We love a good scandal here, but Holy Mary on a pogo stick, this is basically going after a mosquito with a Mack Truck, and burying parties who are only related by association is pretty horrible business, which is why we’re not linking to the document concerned.

Kotar shows up often on Green’s Instagram feed, so they’ve laid him out as an acceptable target. Hell, even the mafia draws the line at wives and children.

Equity.Guru has had business dealings with Kotar – on Glance’s behalf, at that. Half the financiers and stock promoters and banks and brokers in town have done business with Kotar and/or Green. It’s a fact of life that, if you’re putting together a stock deal in Vancouver, you’re one degree of separation from someone who has butchered a puppy on a stack of BCSC trading bans.

In fact, the current Glance Pay board, if they’re being honest, were one degree of separation from Kotar themselves for quite a time while their paper wealth was accruing, so if Green’s ability to do due diligence is under question, so is theirs.

Anyone who knows Green knows she has a particular way of driving value for companies she’s built/promoted/invested in. If you’re invited to a Green investor party, you’re as likely to catch an attractive wife as an attractive deal, as an example. But the rocket-like ascendancy of Glance’s stock wouldn’t have, and couldn’t have, happened if not for Green’s ability to burrow into Vancouver’s investor scene and dig fat cheques out of a wide variety of pockets. Additionally, those pockets remain available to her because she generally returns fatter cheques to them four months later.

#corporatetakeover #glancepay #cannapay #activepay

A post shared by Penny Green (@thegoodlifevancouver) on


Glance was, during the Green reign, vastly overvalued, which is one of the reasons we didn’t write it up often (and, in fact, wrote about it negatively early on, drawing the ire of others involved in the deal that the Glance board wouldn’t dare dragging in the fashion they’ve dragged Kotar).

The tech is fine, but the business of penetrating restaurant payment systems is, to paraphrase Hunter S. Thompson, “is a cruel and shallow money trench, a long plastic hallway where thieves and pimps run free, and good men die like dogs,” so we didn’t play.

But now that’s all they have. Some tech, some early stage pilot deals, a stock chart that looks like a relief map of Mount Kilimanjaro, a sector that it’s not nearly dug into enough to catch a second wave, and a boardroom battle that is making everyone involved look like someone to stay clear of for a few years.

If Green takes back the company, it’ll promote hard but bear the stigma of what just went down, and what’s been alleged. If the board staves her off, where does it go from here? Who will ever hitch themselves to their wagon again, knowing that they’ll shit-kick them – and everyone they deal with – on the way out the door?

Added to the financial issues are the family issues; how does this clan ever talk to one another again?

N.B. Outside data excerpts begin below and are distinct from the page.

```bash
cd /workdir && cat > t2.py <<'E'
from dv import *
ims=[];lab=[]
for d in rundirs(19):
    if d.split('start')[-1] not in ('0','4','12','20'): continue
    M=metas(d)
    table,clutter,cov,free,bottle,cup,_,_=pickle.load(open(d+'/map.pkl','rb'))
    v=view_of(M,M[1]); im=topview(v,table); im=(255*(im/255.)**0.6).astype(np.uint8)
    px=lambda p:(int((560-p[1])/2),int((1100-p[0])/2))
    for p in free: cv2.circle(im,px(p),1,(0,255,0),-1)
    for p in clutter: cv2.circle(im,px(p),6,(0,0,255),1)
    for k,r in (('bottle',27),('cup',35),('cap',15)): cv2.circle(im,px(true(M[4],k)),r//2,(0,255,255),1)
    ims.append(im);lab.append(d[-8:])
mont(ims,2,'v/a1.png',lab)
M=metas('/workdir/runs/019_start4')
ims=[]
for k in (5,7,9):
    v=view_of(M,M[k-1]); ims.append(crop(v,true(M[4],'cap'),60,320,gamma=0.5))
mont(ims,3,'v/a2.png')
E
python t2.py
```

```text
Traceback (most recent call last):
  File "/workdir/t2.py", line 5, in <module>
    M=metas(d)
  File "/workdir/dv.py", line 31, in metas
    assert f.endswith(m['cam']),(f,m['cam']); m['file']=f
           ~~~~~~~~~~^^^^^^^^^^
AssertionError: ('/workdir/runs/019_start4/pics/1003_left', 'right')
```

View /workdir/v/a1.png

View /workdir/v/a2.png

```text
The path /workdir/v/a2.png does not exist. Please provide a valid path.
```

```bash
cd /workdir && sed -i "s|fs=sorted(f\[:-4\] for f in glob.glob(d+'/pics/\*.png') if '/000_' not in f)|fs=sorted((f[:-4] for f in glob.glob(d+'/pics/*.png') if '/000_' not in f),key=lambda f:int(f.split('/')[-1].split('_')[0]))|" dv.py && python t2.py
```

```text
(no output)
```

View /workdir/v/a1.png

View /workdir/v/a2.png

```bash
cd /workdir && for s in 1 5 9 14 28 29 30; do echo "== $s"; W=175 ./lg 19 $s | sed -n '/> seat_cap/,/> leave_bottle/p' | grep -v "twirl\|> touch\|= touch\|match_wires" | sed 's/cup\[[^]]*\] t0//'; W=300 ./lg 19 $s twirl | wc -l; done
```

Realistically, there’s only one way forward for this operation; they need to drop their weapons, suck down their egos, rejoin forces, and look to either rebrand, or sell the company.

Until that happens (and unless that happens), I can’t see how GET can be a good buy going forward.

— Chris Parry

FULL DISCLOSURE: We talked to both parties about their engaging Equity.Guru for marketing services, both before and after the boardroom split. We have not engaged for either side. We do not own stock in GET, we do not have business operations with Penny Green or GET, and though we have talked about working with GET in the past, this has not come to fruition. This article takes nobody’s side but that of the shareholder, who is receiving no joy from either party currently.

 

Disclaimer: ALWAYS DO YOUR OWN RESEARCH and consult with a licensed investment professional before making an investment. This communication should not be used as a basis for making any investment.